Unless you get rid of it, it will burn the
hand that is holding it. And if you don’t get rid of it properly it will burn
other things in its path. If you dispose it off appropriately it will not cause
any
lasting damage.
Dear Madam,
I am a third year LLB student. When I start studying a topic, I feel that I know it already. Hence, I am not able to concentrate and always neglect studies. Kindly suggest ways for me to concentrate on studies.
Akshay Raj
Dear Akshay,
It will be helpful for you to understand
yourself and your past patterns. How have you been doing academically in the
past? You don’t mention anything about that. When you feel you know a topic,
have you actually known it and how have you performed in your exams with that
knowledge.
If you have been doing well, then your
confidence may be holding you in good stead, allowing you the flexibility of
focussing on other aspects of your life. However, if you have not been doing
well then think about how things may have been different if you had focussed.
How would you like them to be different, if at all? And why? It is important to
find your own motivation. This is not something someone else can give you, and
even if someone else does, it will be short-lived.

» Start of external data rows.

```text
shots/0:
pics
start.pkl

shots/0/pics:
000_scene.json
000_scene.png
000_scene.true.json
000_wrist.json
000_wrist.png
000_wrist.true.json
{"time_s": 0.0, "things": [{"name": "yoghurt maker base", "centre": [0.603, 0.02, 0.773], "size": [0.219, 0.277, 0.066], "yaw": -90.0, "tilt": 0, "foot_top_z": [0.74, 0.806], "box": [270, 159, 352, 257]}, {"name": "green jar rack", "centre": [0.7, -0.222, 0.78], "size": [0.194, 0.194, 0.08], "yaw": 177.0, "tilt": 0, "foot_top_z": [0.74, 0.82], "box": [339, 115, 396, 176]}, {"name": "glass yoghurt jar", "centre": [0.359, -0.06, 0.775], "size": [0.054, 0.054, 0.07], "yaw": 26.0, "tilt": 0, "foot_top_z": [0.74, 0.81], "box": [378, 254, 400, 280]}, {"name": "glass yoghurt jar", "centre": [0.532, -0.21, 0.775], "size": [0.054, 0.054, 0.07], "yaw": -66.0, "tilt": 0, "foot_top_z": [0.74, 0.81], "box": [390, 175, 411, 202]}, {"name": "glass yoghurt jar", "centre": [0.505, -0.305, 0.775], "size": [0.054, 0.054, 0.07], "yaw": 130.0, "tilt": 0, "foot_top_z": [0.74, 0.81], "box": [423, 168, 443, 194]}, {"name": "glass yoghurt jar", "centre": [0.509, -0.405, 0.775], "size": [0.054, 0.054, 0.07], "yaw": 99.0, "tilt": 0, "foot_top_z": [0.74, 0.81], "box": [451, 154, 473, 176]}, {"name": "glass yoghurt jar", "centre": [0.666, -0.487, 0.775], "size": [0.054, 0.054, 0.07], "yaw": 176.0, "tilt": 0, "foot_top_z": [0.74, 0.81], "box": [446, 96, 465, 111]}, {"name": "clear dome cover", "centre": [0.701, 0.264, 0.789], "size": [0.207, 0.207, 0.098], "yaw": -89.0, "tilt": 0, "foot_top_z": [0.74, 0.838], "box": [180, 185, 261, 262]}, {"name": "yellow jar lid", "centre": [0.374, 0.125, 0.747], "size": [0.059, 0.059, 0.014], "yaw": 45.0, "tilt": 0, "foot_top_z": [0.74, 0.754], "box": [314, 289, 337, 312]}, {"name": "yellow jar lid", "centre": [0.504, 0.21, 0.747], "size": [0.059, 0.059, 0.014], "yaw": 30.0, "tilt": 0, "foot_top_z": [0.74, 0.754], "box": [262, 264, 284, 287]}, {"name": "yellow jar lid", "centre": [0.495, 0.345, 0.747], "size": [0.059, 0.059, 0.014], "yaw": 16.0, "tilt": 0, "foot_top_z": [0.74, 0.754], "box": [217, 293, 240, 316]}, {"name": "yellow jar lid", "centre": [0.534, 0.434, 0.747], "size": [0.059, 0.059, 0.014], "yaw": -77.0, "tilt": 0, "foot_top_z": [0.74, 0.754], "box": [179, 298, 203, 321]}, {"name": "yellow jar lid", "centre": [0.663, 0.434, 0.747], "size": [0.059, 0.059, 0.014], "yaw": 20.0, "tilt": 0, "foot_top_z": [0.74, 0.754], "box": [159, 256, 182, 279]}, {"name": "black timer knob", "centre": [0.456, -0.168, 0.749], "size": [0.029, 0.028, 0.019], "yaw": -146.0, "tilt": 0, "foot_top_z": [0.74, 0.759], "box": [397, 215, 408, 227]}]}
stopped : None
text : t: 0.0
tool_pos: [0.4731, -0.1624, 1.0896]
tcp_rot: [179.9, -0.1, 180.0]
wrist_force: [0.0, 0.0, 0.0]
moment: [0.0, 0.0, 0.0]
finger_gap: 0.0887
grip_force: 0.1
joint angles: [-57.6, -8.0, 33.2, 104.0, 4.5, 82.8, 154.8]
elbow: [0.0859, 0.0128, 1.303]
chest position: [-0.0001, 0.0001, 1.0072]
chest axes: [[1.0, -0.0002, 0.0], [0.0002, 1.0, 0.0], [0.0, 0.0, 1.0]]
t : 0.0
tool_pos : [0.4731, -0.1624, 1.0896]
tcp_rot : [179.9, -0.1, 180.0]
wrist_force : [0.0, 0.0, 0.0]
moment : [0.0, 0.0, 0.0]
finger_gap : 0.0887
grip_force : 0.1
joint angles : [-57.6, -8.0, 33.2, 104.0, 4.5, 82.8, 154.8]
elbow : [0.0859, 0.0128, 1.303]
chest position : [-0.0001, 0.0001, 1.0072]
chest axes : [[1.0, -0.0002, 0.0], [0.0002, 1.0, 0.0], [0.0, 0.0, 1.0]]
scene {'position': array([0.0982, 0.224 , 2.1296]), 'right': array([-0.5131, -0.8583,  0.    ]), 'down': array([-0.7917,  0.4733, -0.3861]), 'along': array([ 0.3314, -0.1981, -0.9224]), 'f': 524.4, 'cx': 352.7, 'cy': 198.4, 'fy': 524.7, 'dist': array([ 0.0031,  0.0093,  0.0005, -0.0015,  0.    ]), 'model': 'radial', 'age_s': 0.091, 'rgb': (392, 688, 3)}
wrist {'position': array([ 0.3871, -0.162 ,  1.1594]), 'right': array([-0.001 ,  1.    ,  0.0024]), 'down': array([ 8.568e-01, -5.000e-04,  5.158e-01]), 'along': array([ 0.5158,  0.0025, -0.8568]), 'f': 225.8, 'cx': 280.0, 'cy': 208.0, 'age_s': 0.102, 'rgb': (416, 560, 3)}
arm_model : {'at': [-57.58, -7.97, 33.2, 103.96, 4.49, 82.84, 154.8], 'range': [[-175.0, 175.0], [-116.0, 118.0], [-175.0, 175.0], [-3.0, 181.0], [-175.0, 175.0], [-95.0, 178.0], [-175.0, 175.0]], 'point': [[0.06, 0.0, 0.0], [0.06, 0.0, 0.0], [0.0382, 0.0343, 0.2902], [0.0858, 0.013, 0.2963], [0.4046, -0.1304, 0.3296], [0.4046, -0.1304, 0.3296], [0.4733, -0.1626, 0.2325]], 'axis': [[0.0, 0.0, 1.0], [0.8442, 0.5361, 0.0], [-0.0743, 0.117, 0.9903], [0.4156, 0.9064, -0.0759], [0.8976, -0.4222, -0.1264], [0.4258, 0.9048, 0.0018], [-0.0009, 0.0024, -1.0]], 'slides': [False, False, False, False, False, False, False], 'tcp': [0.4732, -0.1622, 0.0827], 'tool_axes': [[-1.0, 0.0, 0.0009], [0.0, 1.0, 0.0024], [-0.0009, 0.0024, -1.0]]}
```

So, think about why you are studying? How is
it going to help you? Who are you doing it for? What do you envision for
yourself two years down the line? Five years down the line? Ten years down the
line? Treat these as your milestones and work out a plan to reach each milestone.
When we don’t have a goal we are walking
towards, it is often hard to find the ways and the means of getting there.
Quite like travelling with a destination in mind (which allows you to gauge how
you are doing on your journey) and just travelling aimlessly (when you have
nothing to judge your travels by). Good luck!
Dear Madam,
I have just joined a new job. Although I like the job, I am finding it a bit overwhelming as I am not getting the necessary support I thought I would. As a result, I am finding it a bit difficult to integrate with the team successfully, despite many attempts to do so.
Could you kindly suggest some ways that can help me position myself better, so that I can contribute more effectively and be a part of the team?
A stressed employee
Dear Stressed employee,
I understand that you are feeling overwhelmed
in your new assignment and would like some support from the existing team.
Sometimes it is okay to ask for the help you need. Have you asked and not got a
response, or have you been uncomfortable to ask? Often we hesitate to ask
because we feel we should know the answer and that if we ask, it will make us
look bad.
It may help you to read an article I wrote
earlier in this newspaper titled “How balanced are your seesaws?”
(www.bit.ly/2eAhYY5) which may help you understand some of your internal
reasons for feeling uncomfortable.
The more comfortable you feel with yourself,
the more comfortable you will feel with your team. It may be helpful to work
with a counsellor to help you overcome some of your roadblocks. All the best!